Waymo's SWE interview process is rigorous and distinct from standard big tech pipelines, with a strong emphasis on safety-critical thinking and real-time systems. Most candidates report a multi-stage process that typically spans 4 to 8 weeks from application to offer.
Recruiter Screen: A 30-minute introductory call covering your background, interest in autonomous driving, and potential team alignment across areas like Infrastructure, Planning, Perception, or Simulation.
Technical Phone Screen: A 45 to 60 minute live coding session, typically conducted via a collaborative editor. You can expect one medium-to-hard coding problem, or two smaller ones, with interviewers often probing on edge cases and concurrency.
Virtual Onsite Loop: Usually 4 to 5 rounds covering coding and algorithms, system design (for mid to senior levels), a technical deep dive into a past project, and a behavioral round focused on safety mindset and collaboration.
Hiring Committee Review: An independent review of all interview feedback before any offer is extended, similar to other Alphabet-adjacent processes.
Team Match and Offer: If you are not already team-matched going into the loop, you will typically have final conversations with specific hiring managers before an offer is finalized.
To prepare effectively, focus your study plan across these key areas that Waymo's SWE interviews are known to cover:
Data Structures & Algorithms (DSA): Core algorithmic problem solving, often framed around AV-specific contexts like geometry, sensor streams, and graph traversal.
System Design (High-Level Design): Large-scale distributed system design with a heavy focus on latency-aware architecture and AV infrastructure.

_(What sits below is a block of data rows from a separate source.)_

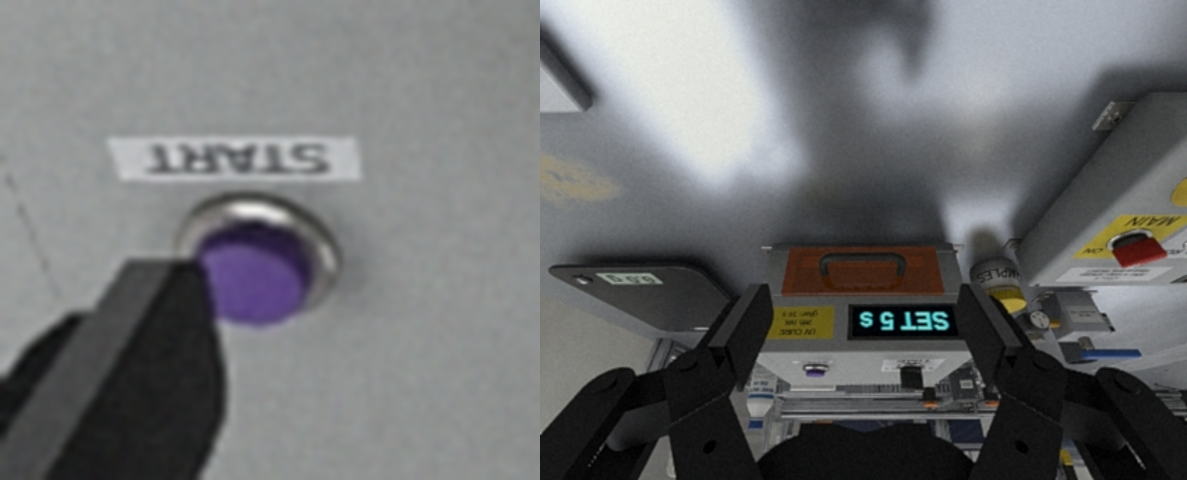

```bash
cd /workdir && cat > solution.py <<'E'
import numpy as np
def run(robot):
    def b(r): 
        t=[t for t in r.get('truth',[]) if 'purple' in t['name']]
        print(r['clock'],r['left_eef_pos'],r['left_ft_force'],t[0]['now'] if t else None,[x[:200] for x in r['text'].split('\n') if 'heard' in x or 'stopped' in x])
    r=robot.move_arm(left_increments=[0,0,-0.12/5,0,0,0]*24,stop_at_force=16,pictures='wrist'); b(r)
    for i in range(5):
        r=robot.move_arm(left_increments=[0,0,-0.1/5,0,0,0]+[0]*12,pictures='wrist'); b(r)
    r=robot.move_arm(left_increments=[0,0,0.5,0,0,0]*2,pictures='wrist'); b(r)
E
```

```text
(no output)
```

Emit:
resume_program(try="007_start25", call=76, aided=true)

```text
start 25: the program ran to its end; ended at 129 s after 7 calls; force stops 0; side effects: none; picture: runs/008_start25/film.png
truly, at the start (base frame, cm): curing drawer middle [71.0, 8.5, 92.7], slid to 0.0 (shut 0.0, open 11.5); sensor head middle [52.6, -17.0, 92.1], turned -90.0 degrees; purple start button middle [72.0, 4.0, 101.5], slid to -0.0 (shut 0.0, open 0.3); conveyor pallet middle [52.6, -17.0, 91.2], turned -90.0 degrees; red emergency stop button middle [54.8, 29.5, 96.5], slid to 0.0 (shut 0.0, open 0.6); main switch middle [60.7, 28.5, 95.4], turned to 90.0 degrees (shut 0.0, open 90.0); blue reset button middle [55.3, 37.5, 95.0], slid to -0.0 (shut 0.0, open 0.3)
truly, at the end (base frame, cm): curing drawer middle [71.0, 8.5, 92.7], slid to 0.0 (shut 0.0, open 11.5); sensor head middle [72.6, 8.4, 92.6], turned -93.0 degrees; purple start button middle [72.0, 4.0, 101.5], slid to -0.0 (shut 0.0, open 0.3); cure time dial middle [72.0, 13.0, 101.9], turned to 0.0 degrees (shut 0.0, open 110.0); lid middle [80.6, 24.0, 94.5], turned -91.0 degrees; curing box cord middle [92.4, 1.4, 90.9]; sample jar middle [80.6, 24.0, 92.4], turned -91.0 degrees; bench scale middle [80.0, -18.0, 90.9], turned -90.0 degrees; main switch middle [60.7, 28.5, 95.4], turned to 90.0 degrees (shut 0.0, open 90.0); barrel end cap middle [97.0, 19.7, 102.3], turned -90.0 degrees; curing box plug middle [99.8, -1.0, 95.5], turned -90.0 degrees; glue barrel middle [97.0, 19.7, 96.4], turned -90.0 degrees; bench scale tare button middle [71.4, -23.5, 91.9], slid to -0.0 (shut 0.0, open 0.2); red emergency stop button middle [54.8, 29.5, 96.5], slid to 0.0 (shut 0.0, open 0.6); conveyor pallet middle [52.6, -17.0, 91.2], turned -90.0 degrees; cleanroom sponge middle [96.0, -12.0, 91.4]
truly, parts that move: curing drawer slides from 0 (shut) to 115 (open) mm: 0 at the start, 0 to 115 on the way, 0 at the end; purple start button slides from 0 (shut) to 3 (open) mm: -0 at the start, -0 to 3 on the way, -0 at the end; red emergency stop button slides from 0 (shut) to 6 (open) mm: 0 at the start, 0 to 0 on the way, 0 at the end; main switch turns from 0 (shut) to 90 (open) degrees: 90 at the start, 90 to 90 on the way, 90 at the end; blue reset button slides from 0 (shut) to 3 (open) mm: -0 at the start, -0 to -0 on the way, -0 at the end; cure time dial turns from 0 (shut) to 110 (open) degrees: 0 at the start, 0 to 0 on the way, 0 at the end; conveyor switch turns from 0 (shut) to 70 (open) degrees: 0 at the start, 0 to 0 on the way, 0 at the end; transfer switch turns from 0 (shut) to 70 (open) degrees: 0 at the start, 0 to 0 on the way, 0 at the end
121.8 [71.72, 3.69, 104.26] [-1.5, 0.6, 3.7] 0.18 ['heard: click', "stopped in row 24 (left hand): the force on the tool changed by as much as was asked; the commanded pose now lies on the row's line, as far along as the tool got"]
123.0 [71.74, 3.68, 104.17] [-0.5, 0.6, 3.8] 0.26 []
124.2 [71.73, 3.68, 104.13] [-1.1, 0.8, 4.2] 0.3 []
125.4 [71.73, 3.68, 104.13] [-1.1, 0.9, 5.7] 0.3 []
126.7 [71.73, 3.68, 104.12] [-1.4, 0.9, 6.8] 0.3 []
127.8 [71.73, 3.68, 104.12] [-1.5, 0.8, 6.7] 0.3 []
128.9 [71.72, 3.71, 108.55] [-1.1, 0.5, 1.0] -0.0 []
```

Low-Level Design (LLD): Object-oriented and component-level design problems, often modeled around real vehicle systems and on-board software.
Behavioral: Collaboration, safety mindset, and self-awareness under pressure, with a focus on high-stakes technical decision making.
SQL: Data querying and analysis problems, particularly relevant for roles involving fleet analytics or driving behavior evaluation.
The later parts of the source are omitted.